The Program
Motivational Interviewing (MI) is an evidence-based, person-centered practice that encourages engaging and communicating with the individual respectfully, empowering them to change. This collaborative, goal-oriented communication style strengthens personal motivation and commitment to a specific goal by exploring a person’s reasons for change in a compassionate and accepting environment. Motivational interviewing requires the use of relational skills and technical skills, which are crucial to its efficacy. Practitioners must intentionally demonstrate compassion, a sense of partnership, acceptance and affirmations, accurate empathy, deliberate mentions of autonomy, genuine curiosity about the client and their motivations, and how the client thinks they can achieve that change.
Intended Audience
Motivational interviewing can be effectively applied to various culturally diverse populations.
Implementation
Motivational Interviewing is used in primary, mental, and behavioral health fields to support change that aligns with an individual’s values and concerns. This practice can be implemented in various settings beyond healthcare, such as schools, correctional institutions, coaching, social work, home visitation, and any organization focusing on behavioral change. Motivational interviewing is designed to be a brief intervention delivered in 2 to 4 sessions, with no specific dose-response requirement. A small amount of motivational interviewing is more likely to be effective at moving a client towards change rather than lecturing, providing information without engagement, or premature goal setting. This practice can be implemented both in-person and virtually with either an individual or a group. It is ideal to use motivational interviewing when addressing behaviors related to substance use, health promotion, medical adherence, and mental health issues. Effective use depends on the fidelity of practice and the staff’s ability to maintain a reasonable proficiency in delivery. Staff must have time and opportunities to participate in continued coaching, feedback, and practice to reach proficiency. More training or implementation leads to the risk of failing to achieve proficiency in this practice.
Outcomes
Motivational interviewing can be used to guide individuals toward positive behavioral changes. Initially, motivational interviewing was intended to help people with alcohol use disorders overcome their ambivalence about stopping or reducing use. The first published research article about this practice found that motivational interviewing was the opposite of standard practices at the time in many ways. Research also supports the effectiveness of motivational interviewing across a broad range of problematic behaviors. A significant early finding of this practice showed that motivational interviewing does not have a dose-response requirement, and short sessions can increase treatment engagement and adherence.
Evidence
Evidence that supports the effectiveness of motivational interviewing includes over 250 randomized controlled trials and thousands of articles in peer-reviewed journals. These findings span across multiple professions and client issues. Results have also shown that motivational interviewing is more effective than no treatment, standard care, or being on a wait list before receiving the intervention. The most substantial evidence of this practice still lies in treating substance use disorders (SUDs) with small to medium effects for facilitating health-related behavioral changes across a wide range of populations and practices.

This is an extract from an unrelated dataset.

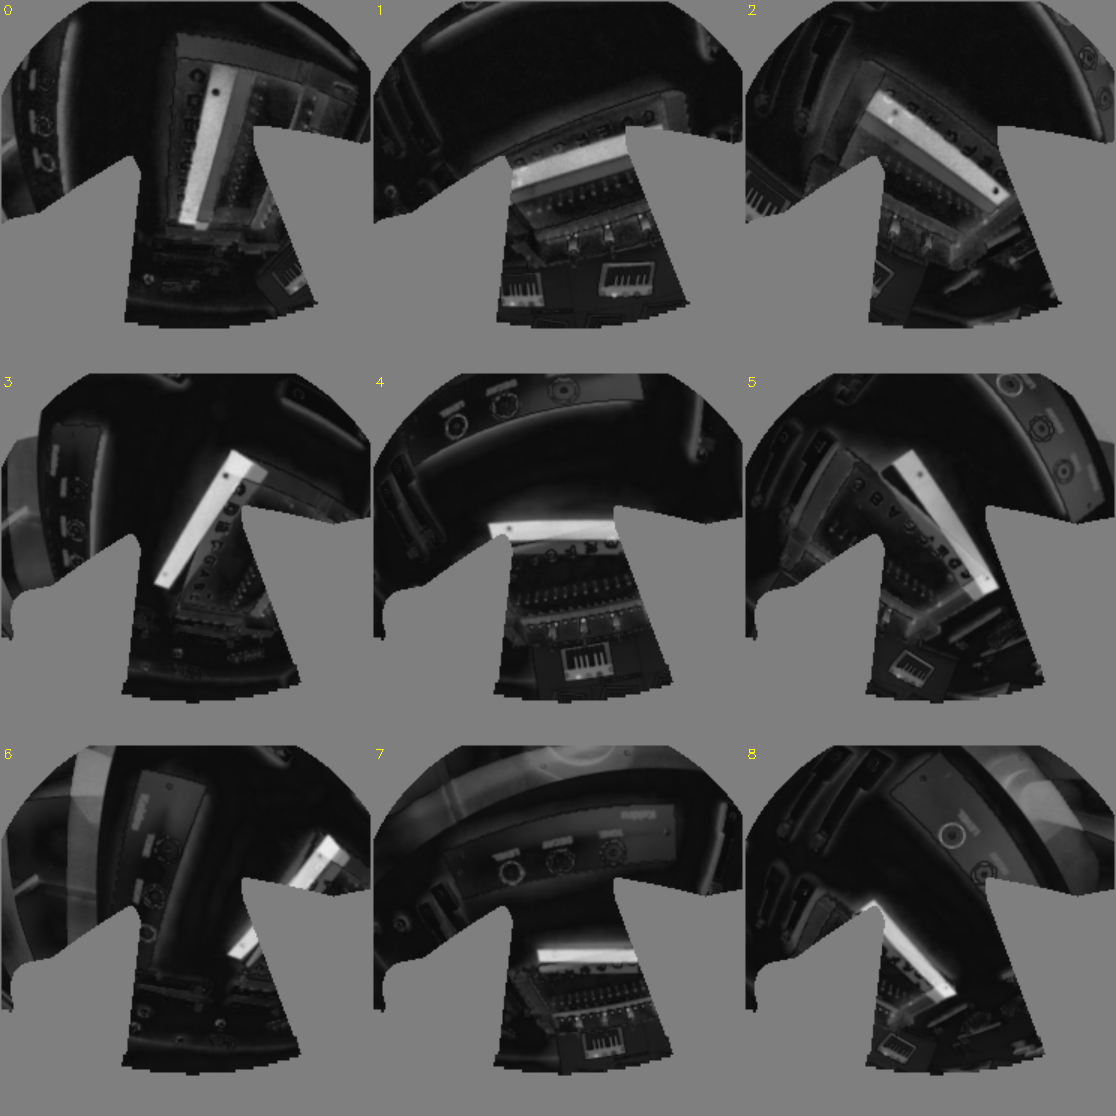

Key Strategies to Implementation & Sustainability
Organizational Factors
Regardless of the intervention, support from organizational leadership is crucial to implementing motivational interviewing. This practice differs from other models because motivational interviewing is not a program but a communication style and method of interacting with an individual. This demonstrates the necessity of adopting motivational interviewing at an organizational level and being understood by everyone, especially leadership. Motivational interviewing can be used at all levels of care and does not require clinical training.
Cultural Factors
Motivational interviewing centers on the needs of the individual, and the practitioner decides how it can best be applied to the individual within the context of the population they serve. As a result, motivational interviewing can work well across all communities and cultures. With centering the individual, motivational interviewing holds space for all experiences and can affirm individuals along the gender spectrum.
Implementation Challenges and Solutions
Motivational interviewing is not a widespread common practice, leading to a general lack of understanding from staff. This leads to difficulties applying the practice, mainly if practitioners are used to traditional health and mental health training. Challenges can also arise from practitioners reverting to familiar practices. Motivational interviewing may only be a good fit for some. For example, individuals who are reactive and controlling may not find any benefits from the practice. The skill necessary to apply motivational interviewing is complex, hard to maintain, and requires constant practice and support, and some practitioners may need help to commit to this practice.